The underrated UK seaside town home to one of Britain’s most beautiful castles | UK | News

The underrated UK seaside town home to one of Britain’s most beautiful castles | UK | News

A stunning seaside town has plenty to offer in its own right – but is also home to Wales’s most famous castle.

Caernarfon Castle is widely regarded as the largest and most imposing of the ring of castles built by Edward I after he conquered north Wales. The castle remains in excellent condition to this day nearly 750 years later.

The town itself was rejuvenated by a substantial investment in its waterfront, bringing the medieval town right up to the modern day, making it a great spot for an ice cream by the beach even before you head to the incredible castle. 

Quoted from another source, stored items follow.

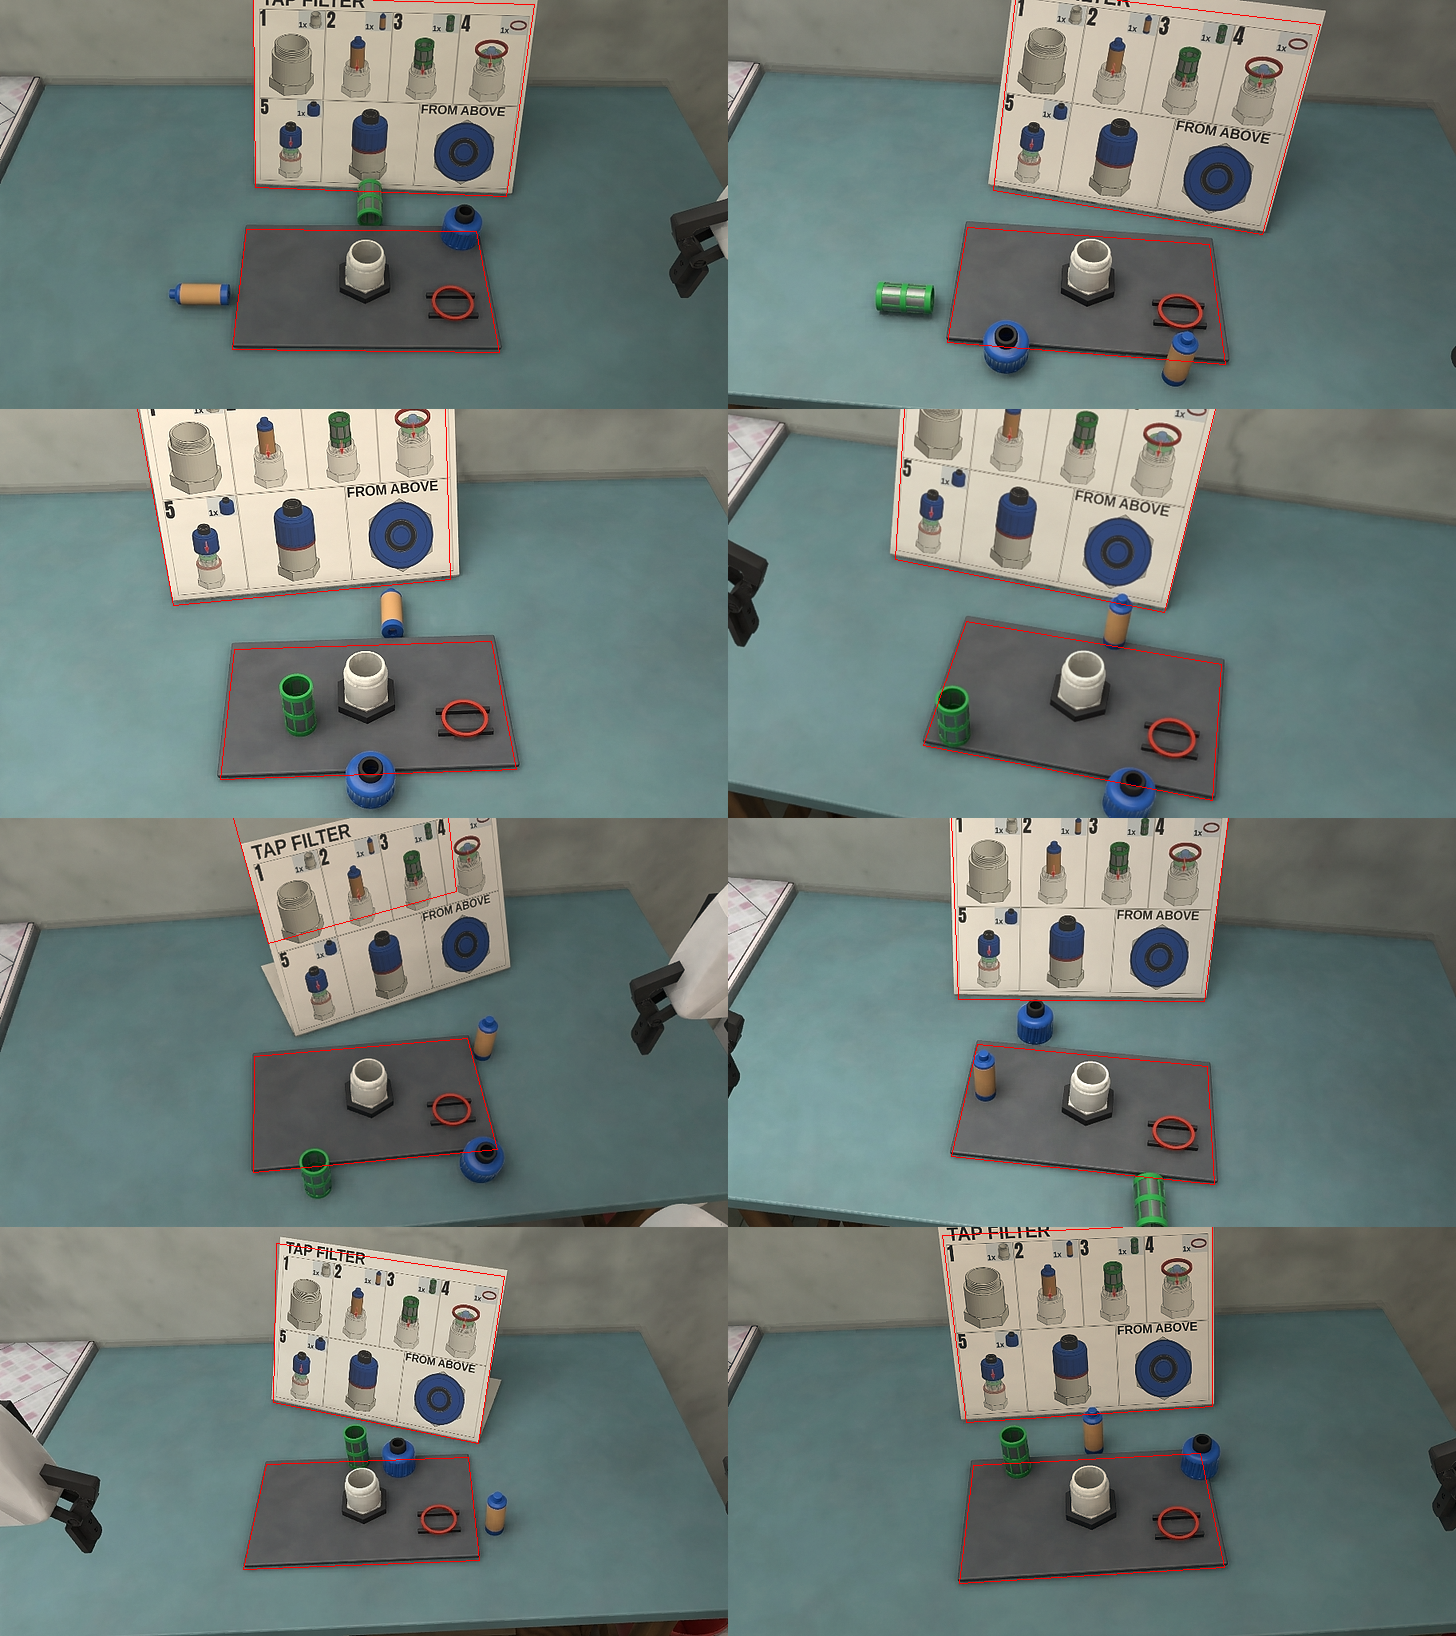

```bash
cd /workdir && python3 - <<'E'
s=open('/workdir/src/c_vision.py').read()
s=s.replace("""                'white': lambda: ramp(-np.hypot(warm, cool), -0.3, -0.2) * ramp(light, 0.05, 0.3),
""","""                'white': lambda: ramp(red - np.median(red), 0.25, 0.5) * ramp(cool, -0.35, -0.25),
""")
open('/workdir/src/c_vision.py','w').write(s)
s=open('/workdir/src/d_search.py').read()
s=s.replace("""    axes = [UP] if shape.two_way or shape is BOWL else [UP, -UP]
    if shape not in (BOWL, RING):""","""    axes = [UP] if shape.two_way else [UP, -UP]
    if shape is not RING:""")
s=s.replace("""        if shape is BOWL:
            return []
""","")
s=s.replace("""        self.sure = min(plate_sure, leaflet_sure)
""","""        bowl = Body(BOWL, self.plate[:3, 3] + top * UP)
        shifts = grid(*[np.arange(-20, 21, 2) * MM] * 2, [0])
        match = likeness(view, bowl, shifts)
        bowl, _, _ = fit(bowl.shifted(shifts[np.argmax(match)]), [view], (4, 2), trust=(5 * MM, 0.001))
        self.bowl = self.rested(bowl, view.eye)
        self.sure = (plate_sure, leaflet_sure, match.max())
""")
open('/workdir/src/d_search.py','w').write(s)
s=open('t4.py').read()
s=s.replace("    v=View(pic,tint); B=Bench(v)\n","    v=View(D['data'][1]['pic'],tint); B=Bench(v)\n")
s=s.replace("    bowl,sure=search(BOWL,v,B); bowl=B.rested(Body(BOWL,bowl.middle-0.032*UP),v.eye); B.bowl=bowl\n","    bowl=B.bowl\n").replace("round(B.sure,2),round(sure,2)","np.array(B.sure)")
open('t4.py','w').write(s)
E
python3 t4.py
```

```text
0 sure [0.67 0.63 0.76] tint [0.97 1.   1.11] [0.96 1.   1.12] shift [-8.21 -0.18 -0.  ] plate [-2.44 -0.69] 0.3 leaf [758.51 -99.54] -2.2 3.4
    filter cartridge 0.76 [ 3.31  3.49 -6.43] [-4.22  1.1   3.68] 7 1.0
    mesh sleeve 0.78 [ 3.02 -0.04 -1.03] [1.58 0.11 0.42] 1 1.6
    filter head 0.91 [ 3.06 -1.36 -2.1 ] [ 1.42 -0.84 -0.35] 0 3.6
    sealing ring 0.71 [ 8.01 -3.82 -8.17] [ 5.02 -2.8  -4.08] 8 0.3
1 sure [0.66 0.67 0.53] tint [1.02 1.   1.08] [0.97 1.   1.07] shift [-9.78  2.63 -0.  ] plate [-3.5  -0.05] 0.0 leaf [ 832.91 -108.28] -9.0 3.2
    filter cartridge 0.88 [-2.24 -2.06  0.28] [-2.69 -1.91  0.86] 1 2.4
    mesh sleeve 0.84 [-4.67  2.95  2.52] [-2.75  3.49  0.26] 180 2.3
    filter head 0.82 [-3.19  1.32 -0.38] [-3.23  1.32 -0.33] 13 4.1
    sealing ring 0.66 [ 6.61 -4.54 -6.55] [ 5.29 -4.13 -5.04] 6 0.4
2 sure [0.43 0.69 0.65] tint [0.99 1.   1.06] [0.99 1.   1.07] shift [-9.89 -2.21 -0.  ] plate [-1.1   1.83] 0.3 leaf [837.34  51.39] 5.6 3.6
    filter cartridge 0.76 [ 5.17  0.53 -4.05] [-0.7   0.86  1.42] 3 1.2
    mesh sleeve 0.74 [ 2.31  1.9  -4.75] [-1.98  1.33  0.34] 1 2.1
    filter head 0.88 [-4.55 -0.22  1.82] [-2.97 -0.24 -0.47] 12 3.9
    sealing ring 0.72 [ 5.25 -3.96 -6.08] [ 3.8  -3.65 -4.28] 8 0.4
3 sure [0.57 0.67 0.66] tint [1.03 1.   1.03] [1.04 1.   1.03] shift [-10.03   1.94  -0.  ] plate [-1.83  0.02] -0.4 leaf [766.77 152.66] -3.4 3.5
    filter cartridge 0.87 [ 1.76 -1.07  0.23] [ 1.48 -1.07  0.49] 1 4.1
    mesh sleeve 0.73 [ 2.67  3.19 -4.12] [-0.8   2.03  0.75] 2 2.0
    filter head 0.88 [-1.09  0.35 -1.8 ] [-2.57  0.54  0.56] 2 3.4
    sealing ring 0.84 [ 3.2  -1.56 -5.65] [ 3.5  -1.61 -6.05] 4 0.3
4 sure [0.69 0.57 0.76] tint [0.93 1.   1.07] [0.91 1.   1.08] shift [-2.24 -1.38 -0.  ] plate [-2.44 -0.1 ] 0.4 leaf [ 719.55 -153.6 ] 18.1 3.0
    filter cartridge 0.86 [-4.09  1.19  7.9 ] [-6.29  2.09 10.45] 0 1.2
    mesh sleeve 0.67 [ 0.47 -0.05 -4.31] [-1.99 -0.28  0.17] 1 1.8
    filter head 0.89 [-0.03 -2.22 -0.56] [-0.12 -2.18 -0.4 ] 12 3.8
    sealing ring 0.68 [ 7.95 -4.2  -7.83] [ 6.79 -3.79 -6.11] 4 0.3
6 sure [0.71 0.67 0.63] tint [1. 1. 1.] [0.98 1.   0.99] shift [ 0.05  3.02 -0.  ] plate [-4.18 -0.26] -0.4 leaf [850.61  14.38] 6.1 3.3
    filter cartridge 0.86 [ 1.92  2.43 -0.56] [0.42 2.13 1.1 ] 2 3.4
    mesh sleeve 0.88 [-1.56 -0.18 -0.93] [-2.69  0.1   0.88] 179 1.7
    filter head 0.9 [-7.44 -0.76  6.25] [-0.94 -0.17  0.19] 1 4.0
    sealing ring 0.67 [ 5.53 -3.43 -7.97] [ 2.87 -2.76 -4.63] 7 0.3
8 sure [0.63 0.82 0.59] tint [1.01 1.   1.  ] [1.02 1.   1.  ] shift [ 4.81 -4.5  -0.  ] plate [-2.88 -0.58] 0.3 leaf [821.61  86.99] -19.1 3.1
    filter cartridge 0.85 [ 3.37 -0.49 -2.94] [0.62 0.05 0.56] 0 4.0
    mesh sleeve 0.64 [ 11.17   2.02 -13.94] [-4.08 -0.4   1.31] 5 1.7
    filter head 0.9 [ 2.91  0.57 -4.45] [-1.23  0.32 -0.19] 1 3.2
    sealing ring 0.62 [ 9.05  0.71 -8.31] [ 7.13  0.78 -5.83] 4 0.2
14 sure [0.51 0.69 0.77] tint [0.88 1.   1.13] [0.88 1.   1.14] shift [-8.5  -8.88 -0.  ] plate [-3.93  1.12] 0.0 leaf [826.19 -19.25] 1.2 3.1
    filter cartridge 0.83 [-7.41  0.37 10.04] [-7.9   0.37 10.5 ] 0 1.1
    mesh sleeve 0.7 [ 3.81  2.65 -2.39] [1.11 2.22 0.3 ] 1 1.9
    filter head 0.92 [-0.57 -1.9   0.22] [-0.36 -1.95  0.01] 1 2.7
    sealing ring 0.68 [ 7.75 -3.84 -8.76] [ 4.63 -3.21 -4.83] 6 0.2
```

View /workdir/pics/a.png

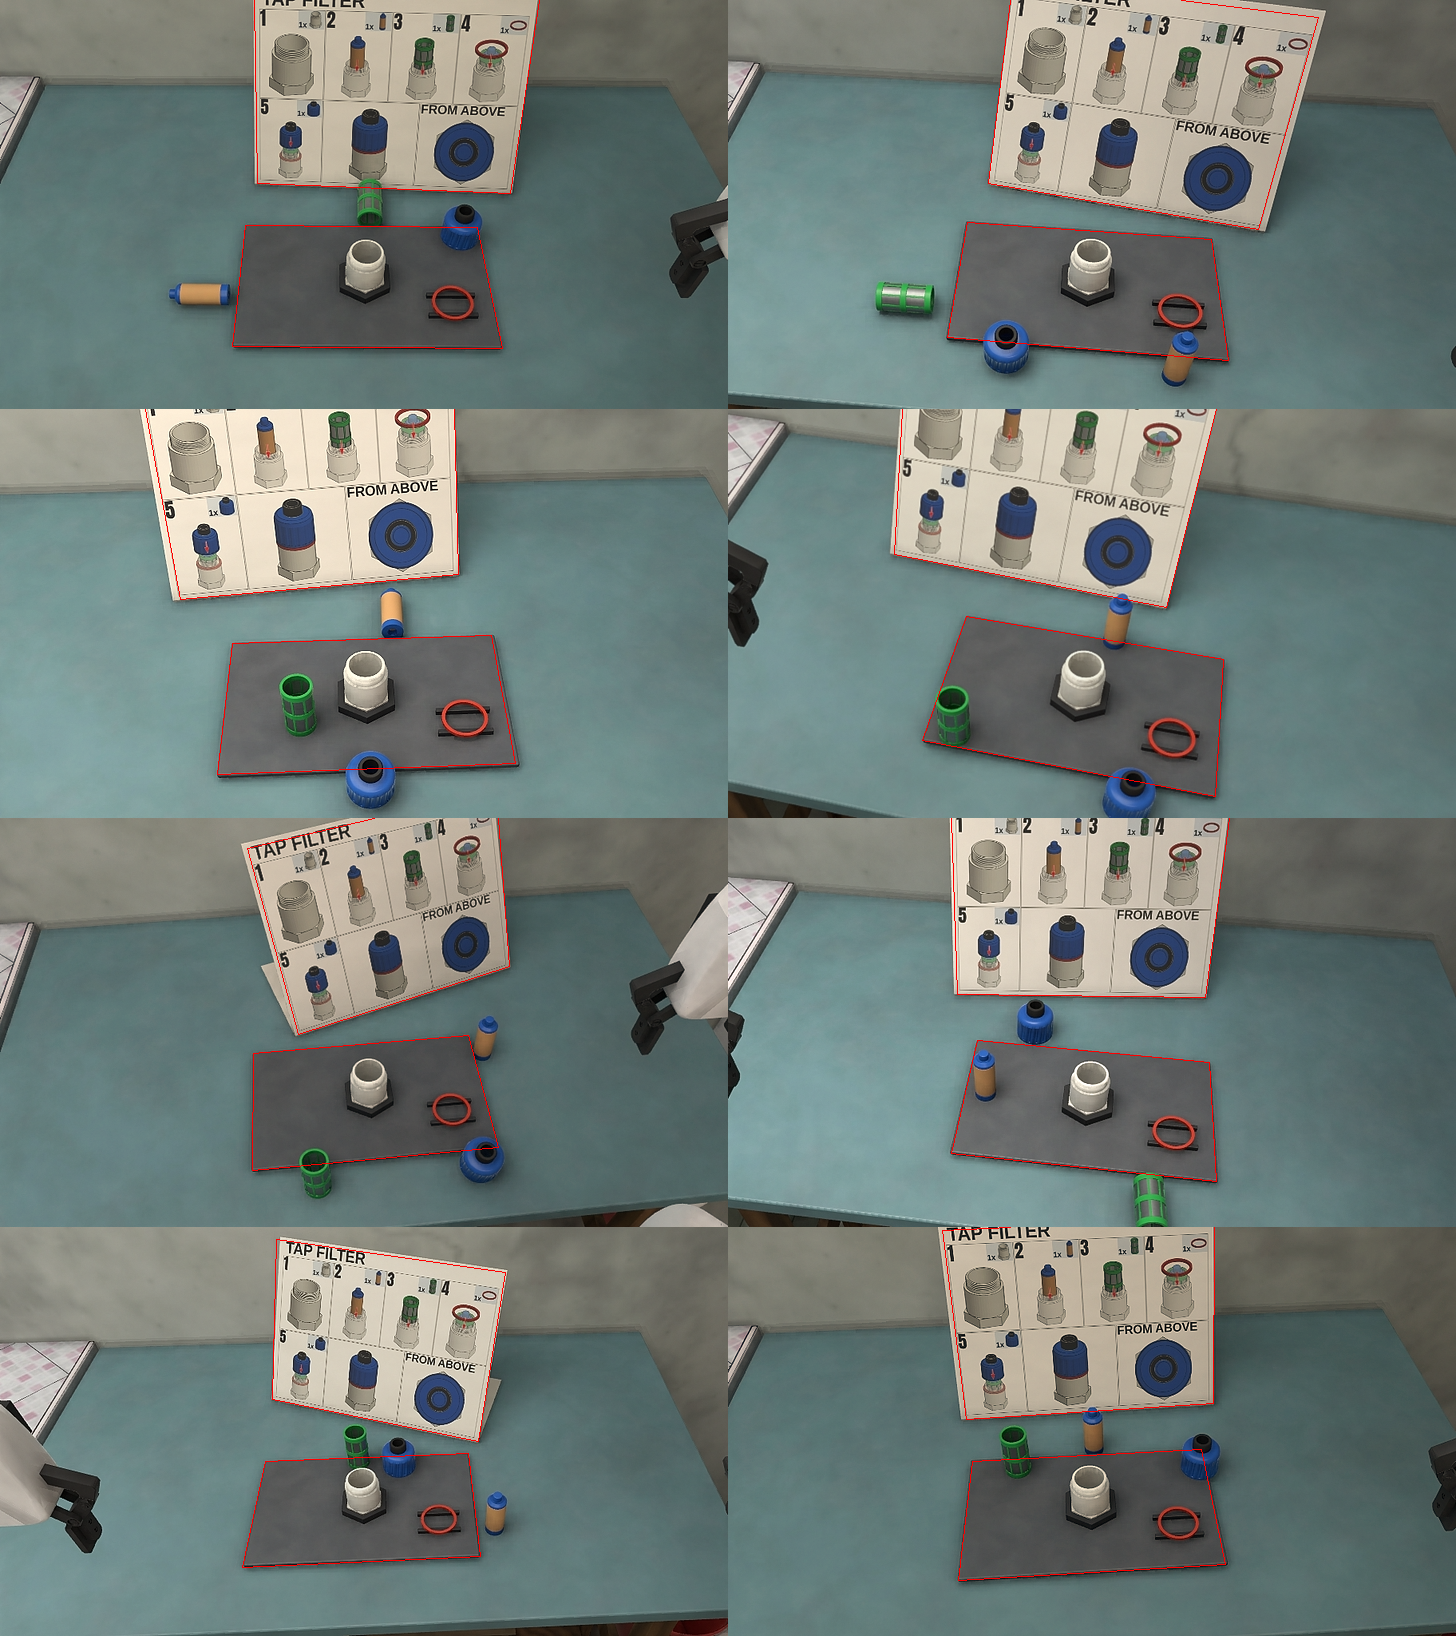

Building for the enormous structure started after the last native Prince of Wales, Llywelyn, was killed in December 1282.

With thick walls and angular towers, the castle is often described as resembling the city walls of Constantinople.

It was designed to be a show of Edward I’s strength, and was constructed on the site of a former Roman fort. As much a royal palace as a castle, the building contains soaring pinkish-red walls, keeping some of that royal flavour.

In total, the castle took 47 years to build at a cost of an estimated £25,000, roughly equivalent to the price of 30,000 horses at the time.

Despite all this, it was never actually completely finished after the King got distracted with the invasion of Scotland.

Visitors mentioned the variety and depth of the building, with much to explore.

One Tripadvisor reviewer remarked: “We loved it. The castle is beautiful and it’s fascinating to discover all nooks and crannies. There is a cute little cafe with great coffee and ice cream as well.”

“Caernarfon Castle is impressive for its sheer size alone. There are lots of steps, empty rooms and corridors to explore,” said another.

The incredible views available from Caernarfon’s harbourside are only enhanced by the proximity of the castle. With one side of the town facing the Snowdonia Mountains and the other looking over the Menai Strait to the Isle of Anglesey, it’s beautiful sights all around.

The town’s heart, Castle Square – known as Maes to locals – also hosts an enticing market every Saturday, selling everything from clothes to fresh produce to books, while the winding, narrow streets are lined with small shops and cafes.